Arte de aceitar a própria finitude
«O fim da existência é uma passagem. Morrer é um verbo, não um facto.
O indivíduo contemporâneo, pelo contrário, preocupa-se apenas com a sobrevivência e está apegado à aparência física. Imaginar que isso vai durar para sempre é insensato».
O Homem contemporâneo sente-se dono da sua própria existência, arquiteto da vida e da morte, das quais dispõe livremente...
Porém, a morte é sempre uma realidade desconhecida que levanta questões e dá origem a sentimentos conflituosos, principalmente quando estão envolvidos entes queridos, amigos, familiares e conhecidos.
A morte encontra-nos sempre um pouco de surpresa, mal preparados, por vezes angustiados ou indiferentes, segundo a sensibilidade, as vivências e a fé de cada um. Não podemos negar que o ato de morrer desperta um pouco de medo em todos nós, pois apresenta-nos uma realidade desconhecida, desprovida de qualquer controle. Somos feitos para a vida e dentro de nós surge a questão sobre o porquê de termos de morrer.
Esta questão também habitou o coração de Jesus e resultou num ato enorme de entrega nas mãos do Pai. Numa leitura crente ou não crente, a vida humana é sempre uma luta contra a morte. A vida e a morte coexistem sempre: na superficialidade com que vivemos, na violência que colhe vítimas inocentes; mas também nas pequenas passagens quotidianas que falam de morrer a toda a forma de egoísmo e de poder; de autopreservação ou desconfiança. A vida vence quando se vive na confiança, na relação, na lealdade, na fraternidade.
Para o nosso tempo, é um processo cada vez mais difícil: não falamos sobre ela; evitamos que as crianças visitem os mortos, os funerais; proliferam as Casas Mortuárias, os Complexos Funerários que acolhem os defuntos; camufla-se a doença e a velhice…
É urgente acolher a morte como uma irmã!
É uma arte aceitar sem reclamar a própria finitude, o próprio cansaço, a própria dor como parte da própria existência.
É um ato de fé profunda acreditar que nascemos e nunca morreremos, porque a vida continuará e nasceremos de novo como um segundo nascimento.
O crente esquece muitas vezes a perspetiva escatológica, que não exclui a fidelidade à vida terrena, mas coloca-a num horizonte mais vasto, num chamamento à vida como vocação ao amor, um amor que dura para sempre e vai para além da morte. Descobrir o segredo da morte é entrar no mistério da vida, porque o nosso Deus não é o Deus dos mortos, mas dos vivos, aquele que colocou no nosso coração o desejo da eternidade.
Como nos podemos reconciliar com o medo da morte?

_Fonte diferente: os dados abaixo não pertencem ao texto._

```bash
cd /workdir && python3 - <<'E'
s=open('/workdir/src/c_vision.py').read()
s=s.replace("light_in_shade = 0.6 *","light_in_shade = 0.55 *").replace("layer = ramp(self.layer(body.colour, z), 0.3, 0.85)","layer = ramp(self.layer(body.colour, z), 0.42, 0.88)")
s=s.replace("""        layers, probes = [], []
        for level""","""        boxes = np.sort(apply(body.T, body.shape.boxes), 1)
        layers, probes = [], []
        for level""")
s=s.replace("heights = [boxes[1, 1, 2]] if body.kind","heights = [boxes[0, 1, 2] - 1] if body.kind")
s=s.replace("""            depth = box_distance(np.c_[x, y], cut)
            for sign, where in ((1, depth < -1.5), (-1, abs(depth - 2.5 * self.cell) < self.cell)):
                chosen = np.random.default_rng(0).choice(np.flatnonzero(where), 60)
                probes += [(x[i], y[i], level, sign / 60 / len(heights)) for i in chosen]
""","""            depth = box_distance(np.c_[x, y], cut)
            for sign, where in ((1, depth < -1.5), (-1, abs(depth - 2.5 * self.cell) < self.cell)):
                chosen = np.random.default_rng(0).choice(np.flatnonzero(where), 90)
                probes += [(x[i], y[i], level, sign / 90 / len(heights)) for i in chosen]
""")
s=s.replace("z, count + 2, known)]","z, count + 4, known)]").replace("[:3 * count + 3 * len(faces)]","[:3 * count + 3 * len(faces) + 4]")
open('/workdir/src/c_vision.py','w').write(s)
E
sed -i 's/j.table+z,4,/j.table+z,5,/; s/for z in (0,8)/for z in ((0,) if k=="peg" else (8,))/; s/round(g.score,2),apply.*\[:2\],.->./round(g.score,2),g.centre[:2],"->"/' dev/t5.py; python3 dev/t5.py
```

Podemos reconciliar-nos tornando-nos mais conscientes da nossa fragilidade como criaturas, da nossa dependência de um Outro que é Amor e Misericórdia, começando a habitar de uma nova forma as pequenas mortes que a vida quotidiana nos reserva e que assumem o rosto de um limite, de um fracasso, de um acontecimento inesperado.
Jesus venceu a morte transformando-a num dom. A morte continua a ser um mistério, um mistério que para o crente é iluminado pela ressurreição pascal de Jesus.
O Cardeal Maria Martini afirmou: «O cristianismo é a lectio difficilior, o caminho mais difícil, que leva a sério a condição universal da dor, do pecado, da morte e, desta forma, anuncia a compaixão de um Deus que assume essa morte e esse mal para elevar e salvar cada pessoa humana. Graças a Cristo, a dor e a morte já não são uma coisa sinistra. destino a curvar-se sem compreender; o amor tornou-se dor, para que a dor se pudesse tornar amor, e a morte é o próprio lugar do amor e da esperança».
Como cristãos, devemos crescer e desenvolver uma fé adulta, centrada no Mistério Pascal de Cristo, para dar sentido à nossa vida em todas as estações da vida, na saúde e na doença, e para sermos capazes de dar razão aos nossos jovens para a esperança que habita em nós e que faz da morte menos uma inimiga e mais uma irmã.
p.s. Dedico este texto à Maria José Soares. Partiu na semana passada para a casa do Pai, depois de uma vida dedicada aos jovens, no silêncio do seu serviço.